Цезарь не в силах унять нетерпения дрожь: Его легионы
двинулись в глубь неизвестных земель — уничтожить Племя без имени и его короля.
Песнь Брана.
Сверкнул кинжал — и сдавленный крик перешел в предсмертный хрип. Человек, лежавший на примитивном алтаре, забился в конвульсиях и затих. Зазубренный кремниевый клинок вонзился в залитую кровью грудную клетку, а костлявые пальцы вырвали еще трепещущее сердце жертвы. Глаза жреца, держащего сердце, светились дикой пронзительной силой. Они полыхали мрачным огнем под седыми густыми бровями.
Вокруг алтаря Бога Тьмы — груды больших неотесанных камней — рядом со жрецом стояли еще четверо мужчин. Один из них среднего роста, почти без одежды, ловкий, стройный, с черными волосами. Голова его была увенчана узким железным обручем, который украшал единственный красный драгоценный камень. Еще двое, тоже темноволосые и смуглые, были приземисты и широки в плечах. Их спутанные черные пряди падали на широкие брови. Если лицо первого дышало умом и волей, то в облике этих двоих было что-то звероподобное. Четвертый резко отличался от всех остальных. Черноглазый и темноволосый, очень высокий — на голову выше окружающих — и светлокожий, он с явным отвращением смотрел на ритуал, давно забытый на его родине.

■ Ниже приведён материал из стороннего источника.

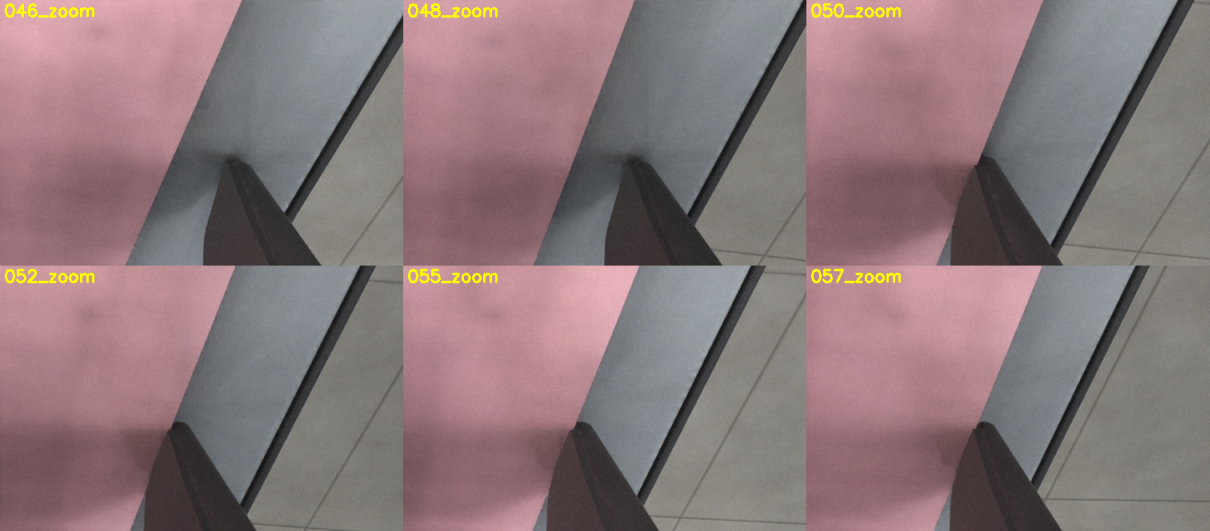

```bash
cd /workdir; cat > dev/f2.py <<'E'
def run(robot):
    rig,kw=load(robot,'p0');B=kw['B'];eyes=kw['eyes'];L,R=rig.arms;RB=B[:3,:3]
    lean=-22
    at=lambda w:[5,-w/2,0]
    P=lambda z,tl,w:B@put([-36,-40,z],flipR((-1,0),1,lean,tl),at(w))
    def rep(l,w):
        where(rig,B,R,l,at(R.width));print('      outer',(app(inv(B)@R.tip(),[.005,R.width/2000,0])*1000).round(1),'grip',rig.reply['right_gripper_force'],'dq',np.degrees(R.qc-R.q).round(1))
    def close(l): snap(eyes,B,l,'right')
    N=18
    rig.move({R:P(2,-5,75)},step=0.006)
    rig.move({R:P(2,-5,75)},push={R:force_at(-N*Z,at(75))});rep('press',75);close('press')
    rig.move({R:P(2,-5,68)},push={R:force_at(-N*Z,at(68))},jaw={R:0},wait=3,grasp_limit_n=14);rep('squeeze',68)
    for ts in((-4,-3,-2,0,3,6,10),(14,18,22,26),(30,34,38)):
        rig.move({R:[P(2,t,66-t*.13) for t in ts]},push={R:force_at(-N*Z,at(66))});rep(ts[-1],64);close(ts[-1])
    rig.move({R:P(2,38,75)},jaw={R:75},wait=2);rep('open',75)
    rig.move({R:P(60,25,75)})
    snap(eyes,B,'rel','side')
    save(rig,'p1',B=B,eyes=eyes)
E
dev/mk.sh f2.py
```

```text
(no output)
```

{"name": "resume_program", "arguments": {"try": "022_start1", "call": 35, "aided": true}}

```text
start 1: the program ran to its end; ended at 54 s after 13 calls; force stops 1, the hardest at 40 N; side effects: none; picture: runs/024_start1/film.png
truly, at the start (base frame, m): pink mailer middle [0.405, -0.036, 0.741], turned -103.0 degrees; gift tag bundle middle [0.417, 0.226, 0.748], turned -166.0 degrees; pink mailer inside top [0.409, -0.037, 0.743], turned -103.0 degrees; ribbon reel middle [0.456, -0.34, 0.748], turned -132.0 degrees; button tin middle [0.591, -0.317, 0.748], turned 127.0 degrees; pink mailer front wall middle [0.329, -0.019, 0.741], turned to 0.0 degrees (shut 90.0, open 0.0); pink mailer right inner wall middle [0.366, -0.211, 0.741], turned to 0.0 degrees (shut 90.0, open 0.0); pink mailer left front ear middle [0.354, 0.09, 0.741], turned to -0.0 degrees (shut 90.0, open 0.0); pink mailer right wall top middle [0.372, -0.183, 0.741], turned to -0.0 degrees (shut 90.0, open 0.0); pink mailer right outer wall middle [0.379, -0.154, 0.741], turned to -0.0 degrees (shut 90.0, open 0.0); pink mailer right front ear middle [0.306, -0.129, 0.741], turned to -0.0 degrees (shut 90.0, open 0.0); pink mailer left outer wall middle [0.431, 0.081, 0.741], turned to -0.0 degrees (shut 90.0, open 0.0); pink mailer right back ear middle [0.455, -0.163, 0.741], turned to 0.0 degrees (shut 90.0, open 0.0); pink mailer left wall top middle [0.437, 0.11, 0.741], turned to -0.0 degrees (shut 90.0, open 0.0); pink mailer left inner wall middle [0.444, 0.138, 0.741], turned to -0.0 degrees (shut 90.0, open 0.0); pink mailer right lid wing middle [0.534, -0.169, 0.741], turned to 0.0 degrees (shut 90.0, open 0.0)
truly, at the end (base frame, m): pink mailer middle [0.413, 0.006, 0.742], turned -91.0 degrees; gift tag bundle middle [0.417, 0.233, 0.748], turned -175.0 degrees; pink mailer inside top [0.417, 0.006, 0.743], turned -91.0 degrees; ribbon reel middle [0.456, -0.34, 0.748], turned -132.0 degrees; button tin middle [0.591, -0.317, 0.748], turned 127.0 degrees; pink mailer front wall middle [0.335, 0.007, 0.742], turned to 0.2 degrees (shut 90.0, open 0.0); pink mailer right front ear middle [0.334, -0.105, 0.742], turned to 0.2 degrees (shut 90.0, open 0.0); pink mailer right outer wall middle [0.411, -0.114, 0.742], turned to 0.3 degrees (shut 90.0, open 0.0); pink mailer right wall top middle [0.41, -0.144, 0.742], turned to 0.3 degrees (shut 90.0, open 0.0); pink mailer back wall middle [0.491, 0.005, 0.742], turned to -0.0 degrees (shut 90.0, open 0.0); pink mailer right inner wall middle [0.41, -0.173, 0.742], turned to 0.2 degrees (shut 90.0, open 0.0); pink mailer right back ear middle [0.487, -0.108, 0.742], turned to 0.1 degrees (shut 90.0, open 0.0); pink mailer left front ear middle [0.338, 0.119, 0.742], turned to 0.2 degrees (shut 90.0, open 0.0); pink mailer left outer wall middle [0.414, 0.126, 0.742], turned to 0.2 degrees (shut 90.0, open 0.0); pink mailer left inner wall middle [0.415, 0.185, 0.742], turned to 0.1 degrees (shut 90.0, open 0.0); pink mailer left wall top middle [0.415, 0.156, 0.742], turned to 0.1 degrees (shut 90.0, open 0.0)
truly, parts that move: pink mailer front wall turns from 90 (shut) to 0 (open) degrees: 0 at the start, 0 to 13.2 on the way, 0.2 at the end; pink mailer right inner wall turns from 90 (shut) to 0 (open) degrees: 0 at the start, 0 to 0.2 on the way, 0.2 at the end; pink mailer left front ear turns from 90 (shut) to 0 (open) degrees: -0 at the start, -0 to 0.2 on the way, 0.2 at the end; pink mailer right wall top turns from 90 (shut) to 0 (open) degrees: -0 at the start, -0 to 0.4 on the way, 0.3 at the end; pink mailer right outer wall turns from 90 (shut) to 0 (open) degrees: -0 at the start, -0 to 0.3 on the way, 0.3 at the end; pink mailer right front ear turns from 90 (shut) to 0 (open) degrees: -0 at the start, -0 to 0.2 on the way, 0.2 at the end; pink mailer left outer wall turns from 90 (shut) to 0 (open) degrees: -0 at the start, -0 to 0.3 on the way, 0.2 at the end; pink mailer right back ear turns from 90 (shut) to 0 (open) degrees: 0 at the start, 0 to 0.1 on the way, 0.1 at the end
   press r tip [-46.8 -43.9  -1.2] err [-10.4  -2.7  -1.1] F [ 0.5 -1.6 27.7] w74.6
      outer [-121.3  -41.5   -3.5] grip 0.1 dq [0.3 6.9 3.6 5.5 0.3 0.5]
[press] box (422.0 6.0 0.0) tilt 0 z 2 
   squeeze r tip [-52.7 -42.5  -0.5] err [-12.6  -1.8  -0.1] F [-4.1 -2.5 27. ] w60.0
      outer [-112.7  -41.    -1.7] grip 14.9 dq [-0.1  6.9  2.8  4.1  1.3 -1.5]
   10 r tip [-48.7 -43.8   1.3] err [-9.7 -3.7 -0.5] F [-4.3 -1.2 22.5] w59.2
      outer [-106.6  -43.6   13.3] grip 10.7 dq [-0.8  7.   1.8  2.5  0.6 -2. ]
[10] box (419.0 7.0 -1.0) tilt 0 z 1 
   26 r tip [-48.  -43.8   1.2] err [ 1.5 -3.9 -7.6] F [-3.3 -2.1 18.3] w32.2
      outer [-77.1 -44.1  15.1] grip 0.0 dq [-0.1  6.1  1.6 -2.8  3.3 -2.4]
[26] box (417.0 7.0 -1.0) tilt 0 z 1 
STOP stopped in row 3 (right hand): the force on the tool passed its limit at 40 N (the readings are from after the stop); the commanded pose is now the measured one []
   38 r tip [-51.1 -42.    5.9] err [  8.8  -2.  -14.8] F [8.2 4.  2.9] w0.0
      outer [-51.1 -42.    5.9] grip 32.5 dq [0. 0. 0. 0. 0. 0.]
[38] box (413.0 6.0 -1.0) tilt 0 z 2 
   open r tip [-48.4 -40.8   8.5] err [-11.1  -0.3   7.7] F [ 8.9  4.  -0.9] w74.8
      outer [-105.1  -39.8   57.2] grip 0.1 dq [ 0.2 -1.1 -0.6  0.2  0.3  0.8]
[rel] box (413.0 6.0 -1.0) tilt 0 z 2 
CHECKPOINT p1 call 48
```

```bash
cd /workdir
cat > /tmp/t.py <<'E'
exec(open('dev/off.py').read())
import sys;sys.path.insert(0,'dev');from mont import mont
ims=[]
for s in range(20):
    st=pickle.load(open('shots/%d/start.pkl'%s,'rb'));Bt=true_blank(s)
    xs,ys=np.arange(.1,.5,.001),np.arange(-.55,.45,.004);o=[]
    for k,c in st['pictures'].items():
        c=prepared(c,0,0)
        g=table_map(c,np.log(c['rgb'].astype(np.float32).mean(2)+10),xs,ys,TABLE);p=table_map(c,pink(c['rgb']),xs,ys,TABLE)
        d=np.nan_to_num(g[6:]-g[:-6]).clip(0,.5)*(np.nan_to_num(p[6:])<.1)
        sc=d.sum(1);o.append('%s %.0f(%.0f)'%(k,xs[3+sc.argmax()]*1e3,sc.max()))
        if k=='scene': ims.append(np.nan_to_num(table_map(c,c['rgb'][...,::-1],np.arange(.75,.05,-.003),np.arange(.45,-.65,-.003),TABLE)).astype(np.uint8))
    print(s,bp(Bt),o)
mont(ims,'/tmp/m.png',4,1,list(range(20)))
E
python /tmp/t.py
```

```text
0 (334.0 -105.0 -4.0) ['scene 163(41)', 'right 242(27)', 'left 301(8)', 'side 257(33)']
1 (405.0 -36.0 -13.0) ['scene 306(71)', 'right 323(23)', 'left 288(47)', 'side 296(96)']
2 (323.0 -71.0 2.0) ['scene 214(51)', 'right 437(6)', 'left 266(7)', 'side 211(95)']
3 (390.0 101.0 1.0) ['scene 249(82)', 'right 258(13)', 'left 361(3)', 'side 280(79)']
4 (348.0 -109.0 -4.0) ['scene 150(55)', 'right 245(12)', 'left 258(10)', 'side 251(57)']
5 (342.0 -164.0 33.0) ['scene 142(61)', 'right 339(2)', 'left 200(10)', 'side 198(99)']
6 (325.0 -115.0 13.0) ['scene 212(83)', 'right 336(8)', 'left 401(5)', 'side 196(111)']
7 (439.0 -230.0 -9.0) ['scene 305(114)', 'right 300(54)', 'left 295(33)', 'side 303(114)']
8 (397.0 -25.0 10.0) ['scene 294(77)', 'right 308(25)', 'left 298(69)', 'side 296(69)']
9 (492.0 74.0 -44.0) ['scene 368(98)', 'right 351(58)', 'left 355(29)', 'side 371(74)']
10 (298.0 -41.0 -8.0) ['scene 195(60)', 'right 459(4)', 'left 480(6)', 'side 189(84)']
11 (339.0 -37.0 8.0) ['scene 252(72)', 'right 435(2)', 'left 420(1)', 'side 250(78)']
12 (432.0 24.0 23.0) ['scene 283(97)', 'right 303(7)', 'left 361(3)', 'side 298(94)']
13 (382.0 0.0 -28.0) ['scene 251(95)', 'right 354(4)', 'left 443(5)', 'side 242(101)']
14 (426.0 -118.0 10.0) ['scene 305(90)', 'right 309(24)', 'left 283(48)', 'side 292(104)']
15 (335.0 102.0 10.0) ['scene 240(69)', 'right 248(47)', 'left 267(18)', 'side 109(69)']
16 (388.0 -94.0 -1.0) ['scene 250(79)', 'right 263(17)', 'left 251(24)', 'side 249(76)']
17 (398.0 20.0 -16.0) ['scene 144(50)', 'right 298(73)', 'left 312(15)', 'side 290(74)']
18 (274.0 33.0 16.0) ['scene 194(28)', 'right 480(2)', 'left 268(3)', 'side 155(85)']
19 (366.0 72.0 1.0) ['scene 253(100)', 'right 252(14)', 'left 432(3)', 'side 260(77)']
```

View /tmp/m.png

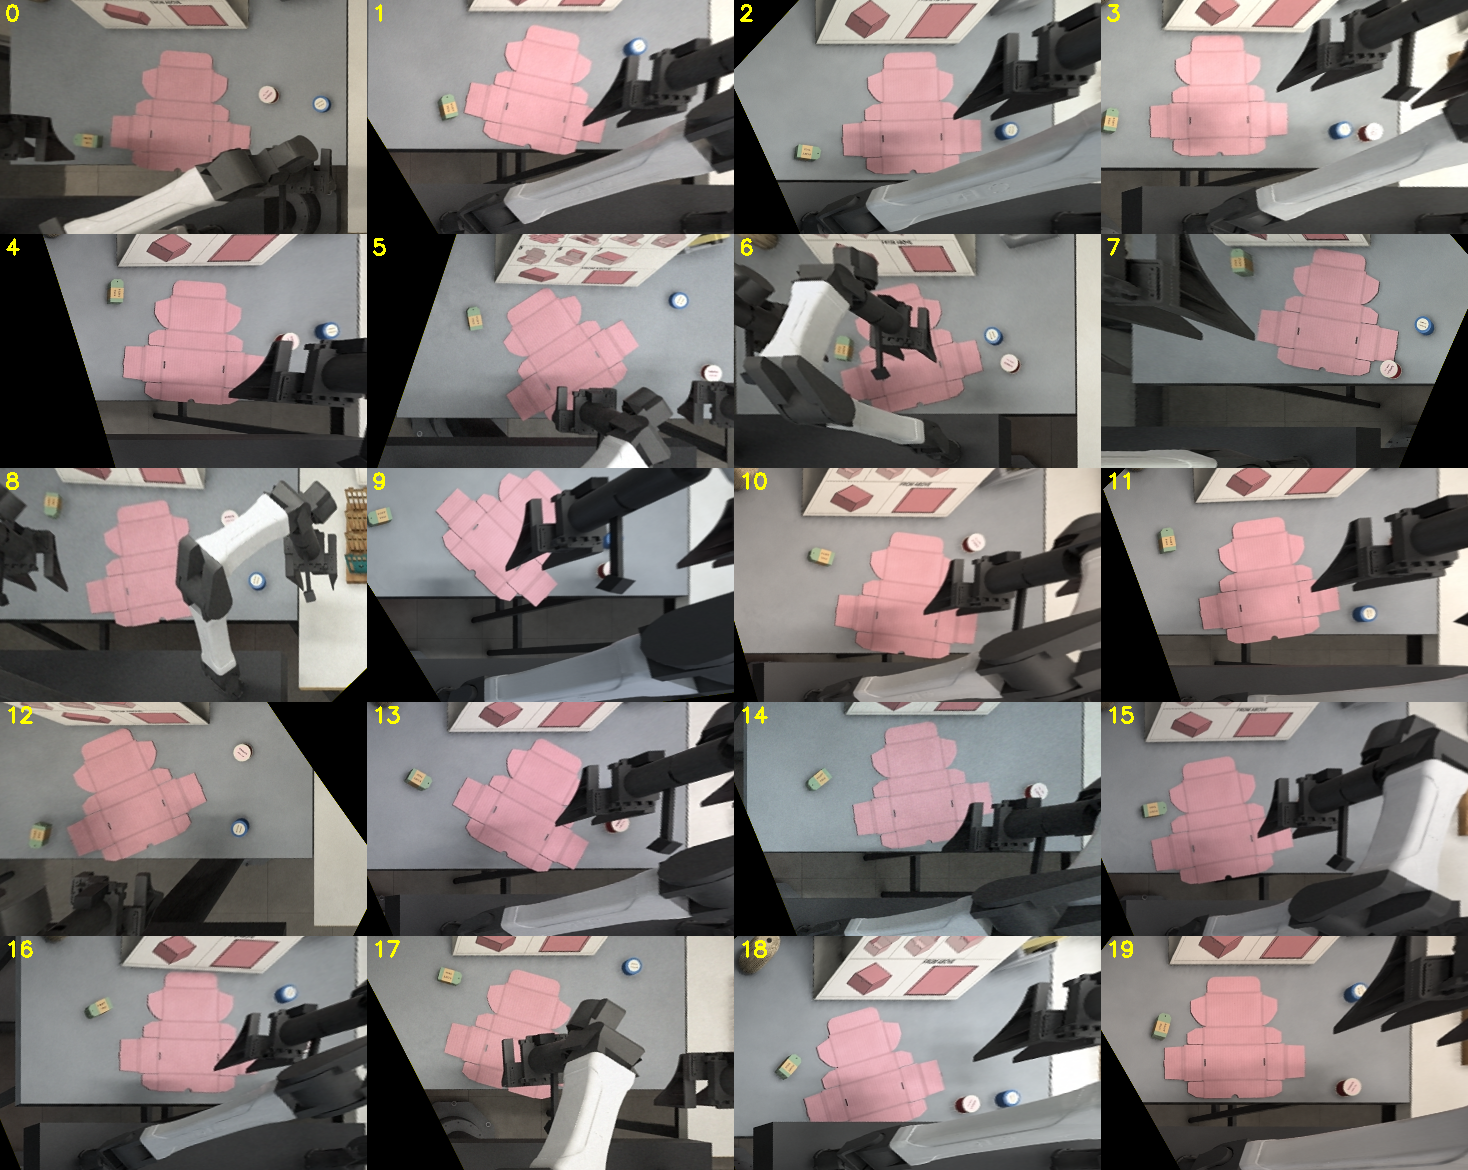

Кормак с острова Эрин — а именно он был четвертым — знал, что обряды друидов на его острове также странны и необычны, однако в них было мало общего с тем, что он увидел здесь. Мрачную сцену освещал только один факел, в ветвях деревьев шумел ночной ветер. Кормак чувствовал себя страшно одиноким среди людей чужой расы. К тому же только что ему пришлось быть свидетелем, как вырывают сердце, человеческое сердце, из живого еще тела. Да и почтенный жрец с окровавленными руками, равнодушно взирающий на останки, лежащие перед ним, не вызывал особых симпатий.